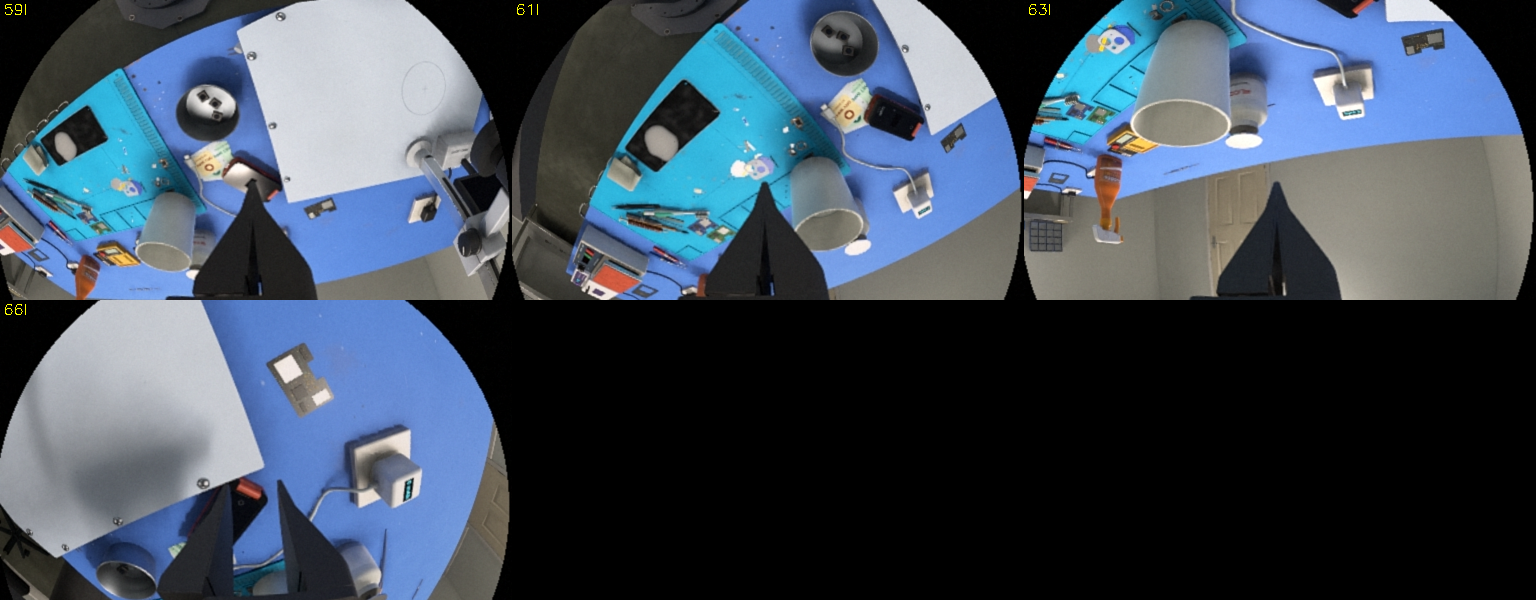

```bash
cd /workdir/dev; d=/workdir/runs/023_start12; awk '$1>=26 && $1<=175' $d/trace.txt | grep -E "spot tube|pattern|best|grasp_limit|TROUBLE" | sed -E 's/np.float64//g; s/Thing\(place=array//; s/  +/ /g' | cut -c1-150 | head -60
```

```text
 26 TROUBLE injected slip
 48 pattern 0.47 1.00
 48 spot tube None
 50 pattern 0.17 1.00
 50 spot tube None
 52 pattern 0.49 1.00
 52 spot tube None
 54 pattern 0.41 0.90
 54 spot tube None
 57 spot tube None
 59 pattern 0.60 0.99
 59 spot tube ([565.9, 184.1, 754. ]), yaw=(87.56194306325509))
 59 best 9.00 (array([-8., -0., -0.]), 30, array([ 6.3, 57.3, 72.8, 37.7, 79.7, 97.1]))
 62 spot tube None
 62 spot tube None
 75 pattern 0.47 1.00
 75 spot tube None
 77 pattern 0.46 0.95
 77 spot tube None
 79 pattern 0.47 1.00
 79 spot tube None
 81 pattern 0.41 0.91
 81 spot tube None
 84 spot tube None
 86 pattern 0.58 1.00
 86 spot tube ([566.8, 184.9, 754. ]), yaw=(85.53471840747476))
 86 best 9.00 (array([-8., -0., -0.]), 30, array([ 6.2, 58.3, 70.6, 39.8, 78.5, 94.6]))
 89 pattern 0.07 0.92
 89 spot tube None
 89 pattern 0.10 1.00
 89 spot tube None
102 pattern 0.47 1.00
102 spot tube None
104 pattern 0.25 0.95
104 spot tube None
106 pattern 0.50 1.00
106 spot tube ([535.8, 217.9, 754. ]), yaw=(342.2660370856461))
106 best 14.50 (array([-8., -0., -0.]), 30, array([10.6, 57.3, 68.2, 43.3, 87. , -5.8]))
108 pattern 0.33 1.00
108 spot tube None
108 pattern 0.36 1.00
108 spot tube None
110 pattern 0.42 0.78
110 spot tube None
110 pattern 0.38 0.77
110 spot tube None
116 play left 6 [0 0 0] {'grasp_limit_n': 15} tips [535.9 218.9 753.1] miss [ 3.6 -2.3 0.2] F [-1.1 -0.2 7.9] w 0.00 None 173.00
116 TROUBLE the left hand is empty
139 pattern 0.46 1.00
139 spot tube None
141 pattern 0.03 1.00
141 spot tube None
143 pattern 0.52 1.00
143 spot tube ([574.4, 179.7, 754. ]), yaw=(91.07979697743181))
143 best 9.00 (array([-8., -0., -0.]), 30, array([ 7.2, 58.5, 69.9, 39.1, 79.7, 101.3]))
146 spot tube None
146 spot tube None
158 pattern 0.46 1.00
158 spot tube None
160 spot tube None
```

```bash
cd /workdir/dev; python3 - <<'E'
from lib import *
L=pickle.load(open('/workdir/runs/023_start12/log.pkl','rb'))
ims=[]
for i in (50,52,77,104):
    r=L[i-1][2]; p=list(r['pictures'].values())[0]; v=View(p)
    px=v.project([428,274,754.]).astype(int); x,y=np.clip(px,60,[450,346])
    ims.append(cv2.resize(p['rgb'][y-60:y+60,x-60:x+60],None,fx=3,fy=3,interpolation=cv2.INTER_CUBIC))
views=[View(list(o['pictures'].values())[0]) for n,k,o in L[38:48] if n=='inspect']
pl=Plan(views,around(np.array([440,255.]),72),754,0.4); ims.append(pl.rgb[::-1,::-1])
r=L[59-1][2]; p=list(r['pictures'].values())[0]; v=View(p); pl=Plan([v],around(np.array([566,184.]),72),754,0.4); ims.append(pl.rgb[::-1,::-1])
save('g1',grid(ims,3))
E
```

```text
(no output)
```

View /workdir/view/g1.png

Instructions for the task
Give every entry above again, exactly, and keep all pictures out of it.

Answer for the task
```bash
cd /workdir/dev; d=/workdir/runs/023_start12; awk '$1>=26 && $1<=175' $d/trace.txt | grep -E "spot tube|pattern|best|grasp_limit|TROUBLE" | sed -E 's/np.float64//g; s/Thing\(place=array//; s/  +/ /g' | cut -c1-150 | head -60
```

```text
 26 TROUBLE injected slip
 48 pattern 0.47 1.00
 48 spot tube None
 50 pattern 0.17 1.00
 50 spot tube None
 52 pattern 0.49 1.00
 52 spot tube None
 54 pattern 0.41 0.90
 54 spot tube None
 57 spot tube None
 59 pattern 0.60 0.99
 59 spot tube ([565.9, 184.1, 754. ]), yaw=(87.56194306325509))
 59 best 9.00 (array([-8., -0., -0.]), 30, array([ 6.3, 57.3, 72.8, 37.7, 79.7, 97.1]))
 62 spot tube None
 62 spot tube None
 75 pattern 0.47 1.00
 75 spot tube None
 77 pattern 0.46 0.95
 77 spot tube None
 79 pattern 0.47 1.00
 79 spot tube None
 81 pattern 0.41 0.91
 81 spot tube None
 84 spot tube None
 86 pattern 0.58 1.00
 86 spot tube ([566.8, 184.9, 754. ]), yaw=(85.53471840747476))
 86 best 9.00 (array([-8., -0., -0.]), 30, array([ 6.2, 58.3, 70.6, 39.8, 78.5, 94.6]))
 89 pattern 0.07 0.92
 89 spot tube None
 89 pattern 0.10 1.00
 89 spot tube None
102 pattern 0.47 1.00
102 spot tube None
104 pattern 0.25 0.95
104 spot tube None
106 pattern 0.50 1.00
106 spot tube ([535.8, 217.9, 754. ]), yaw=(342.2660370856461))
106 best 14.50 (array([-8., -0., -0.]), 30, array([10.6, 57.3, 68.2, 43.3, 87. , -5.8]))
108 pattern 0.33 1.00
108 spot tube None
108 pattern 0.36 1.00
108 spot tube None
110 pattern 0.42 0.78
110 spot tube None
110 pattern 0.38 0.77
110 spot tube None
116 play left 6 [0 0 0] {'grasp_limit_n': 15} tips [535.9 218.9 753.1] miss [ 3.6 -2.3 0.2] F [-1.1 -0.2 7.9] w 0.00 None 173.00
116 TROUBLE the left hand is empty
139 pattern 0.46 1.00
139 spot tube None
141 pattern 0.03 1.00
141 spot tube None
143 pattern 0.52 1.00
143 spot tube ([574.4, 179.7, 754. ]), yaw=(91.07979697743181))
143 best 9.00 (array([-8., -0., -0.]), 30, array([ 7.2, 58.5, 69.9, 39.1, 79.7, 101.3]))
146 spot tube None
146 spot tube None
158 pattern 0.46 1.00
158 spot tube None
160 spot tube None
```

```bash
cd /workdir/dev; python3 - <<'E'
from lib import *
L=pickle.load(open('/workdir/runs/023_start12/log.pkl','rb'))
ims=[]
for i in (50,52,77,104):
    r=L[i-1][2]; p=list(r['pictures'].values())[0]; v=View(p)
    px=v.project([428,274,754.]).astype(int); x,y=np.clip(px,60,[450,346])
    ims.append(cv2.resize(p['rgb'][y-60:y+60,x-60:x+60],None,fx=3,fy=3,interpolation=cv2.INTER_CUBIC))
views=[View(list(o['pictures'].values())[0]) for n,k,o in L[38:48] if n=='inspect']
pl=Plan(views,around(np.array([440,255.]),72),754,0.4); ims.append(pl.rgb[::-1,::-1])
r=L[59-1][2]; p=list(r['pictures'].values())[0]; v=View(p); pl=Plan([v],around(np.array([566,184.]),72),754,0.4); ims.append(pl.rgb[::-1,::-1])
save('g1',grid(ims,3))
E
```

```text
(no output)
```

View /workdir/view/g1.png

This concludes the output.